Все кругом уже уничтожало друг друга, люди шли на смерть, а равнодушная ко всем человеческим страданиям и распрям природа как будто еще ослепительнее сияла своей вечной красотой.
В ее постоянном равнодушии, быть может, и чувствовалось извечное величие превосходства, но величие, уже тогда не восхищавшее человеческую душу. Эта душа нуждалась в другом, менее величественном, но более высшем…
Я уехал тогда из Крыма без всякого сожаления…
XI
1908 год – год моего первого нестерпимого горя и моего первого глубокого отчаяния – начался и длился до лета в самой счастливой семейной и интересной служебной обстановке.
В придворной жизни он ознаменовался сначала браком великой княжны Марии Павловны со шведским принцем (Вильгельмом. –
В его распоряжение был тогда предоставлен императорский поезд прежнего царствования, с большой роскошью обставленный, но с меньшим изяществом, и без продуманных удобств нынешнего.
Кроме меня, с великим князем тогда выехали из Гатчины шведский посланник генерал Брадстрем, наш военный агент в Стокгольме граф Игнатьев и назначенные состоять при шведском короле генерал-адъютант Дубасов и флигель-адъютант Валя Долгоруков.
Помню, что весь вечер в этой поездке мне пришлось вырабатывать как подробности встречи, так и короткого пребывания короля в Ревеле, а также и распределение прибывающих гостей по вагонным помещениям и за обеденным столом – задача совсем простая, когда предоставлен своим собственным соображениям, и усложняющаяся до запутанности, когда вступаются в ее решение другие «знающие до тонкости» все существующие взаимоотношения иностранных гостей и их служебное положение. В данном случае этим «другим» был граф Игнатьев, заставлявший меня по несколько раз менять уже составленное мною распределение только для того, чтобы в конце концов, когда все уже спали, остановиться на моем – самом первоначальном.
За исключением этого невольного раздражения и усталости все остальное прошло у меня в самом приятном настроении.
Приход шведского броненосца в Ревель почему-то запоздал, и мы имели несколько часов свободных для осмотра города и для небольшой прогулки по ревельскому побережью. Я Ревель видел тогда в первый раз, и он мне понравился своей красивой стариной и своим морем.
Шведский броненосец подошел к самой пристани уже под вечер и под гром салюта и звуки шведского гимна остановился.
Михаил Александрович в сопровождении свиты поднялся на палубу и приветствовал от имени государя и России прибывших гостей. Затем состоялось взаимное представление свит и церемониальный марш почетного русского караула.

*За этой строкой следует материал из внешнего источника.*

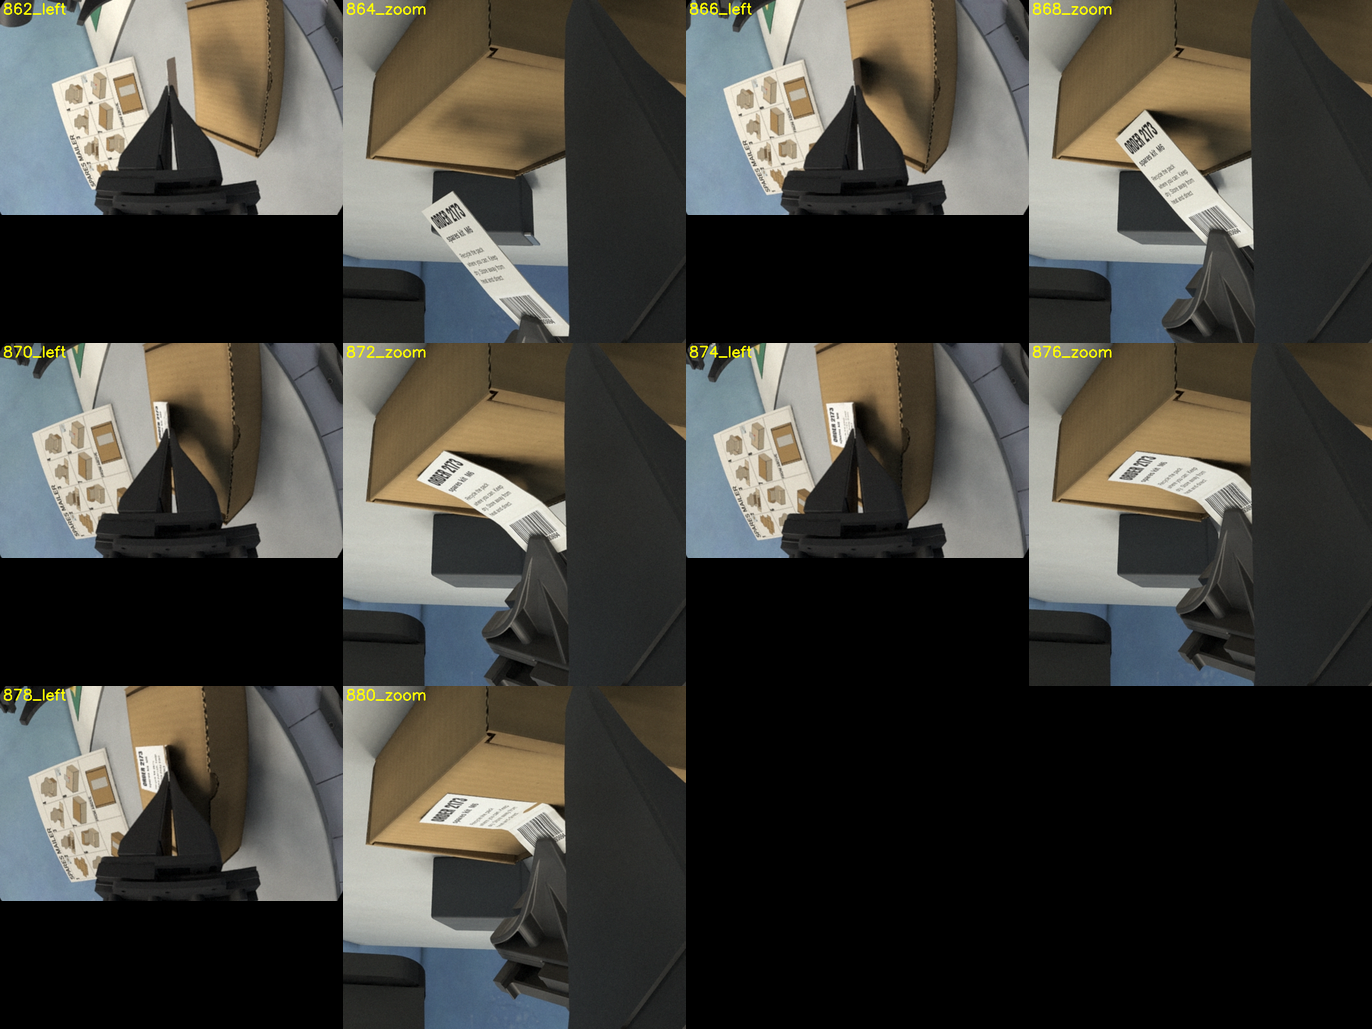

Король оказался спокойным, простым и серьезным человеком.
Наследный принц был тоже любезен и прост. Прелестная и оживленная принцесса Ингеборга была особенно весела и всем довольна, а их свита от всего приходила в радостное изумление.
Из тогдашних мелочей я вспоминаю, как их поразил своей роскошью наш самый обыкновенный служебный вагон маленькой портовой ветки, в котором нам надо было проехать 3 версты до главного пути, а наш устаревший императорский поезд привел их в полный восторг.
Ревельское население также старалось оказать почетному гостю всевозможные знаки внимания. Кроме обычных русских хлеба и соли, королю местным кондитером был поднесен настолько громадный пирог из марципана, что его с трудом удалось протиснуть в вагонную дверь.
Небольшое затруднение оказалось лишь в привычках шведских гостей. Король, чувствуя себя к тому же простуженным, очень любил тепло и просил, чтобы в его отделении было натоплено возможно жарче. Принцесса Ингеборга, наоборот, предпочитала холод, а наследный принц привык к обычной комнатной температуре и не выносил другой.
Отопление в старом императорском вагоне из-за несовершенства прежней техники не было приноровлено к такому разнообразию вкусов, но все же благодаря сметливости поездной прислуги удалось удовлетворить все желания, отдавая предпочтение больному королю, а не даме.
В его спальне и столовой, где мы с ним обедали, в салоне, где затем он играл в карты, было так жарко, что трудно было дышать, в отделении принцессы Ингеборги из-за открытых окон и ледяной ночи царствовал чуть ли не мороз, а у остальных какими-то непостижимыми сноровками удалось сохранить безразличную теплоту хорошего спального вагона.
По дороге ночью даже останавливались на одной из маленьких станций на несколько часов, чтобы предоставить спокойный сон утомленным от морской качки гостям.
Странно, как такие смешные мелочи запоминаются, а более интересные совсем исчезают из памяти.
К сожалению, это редко зависит и от воли человека, которому, конечно, хочется запомнить лишь важное!!!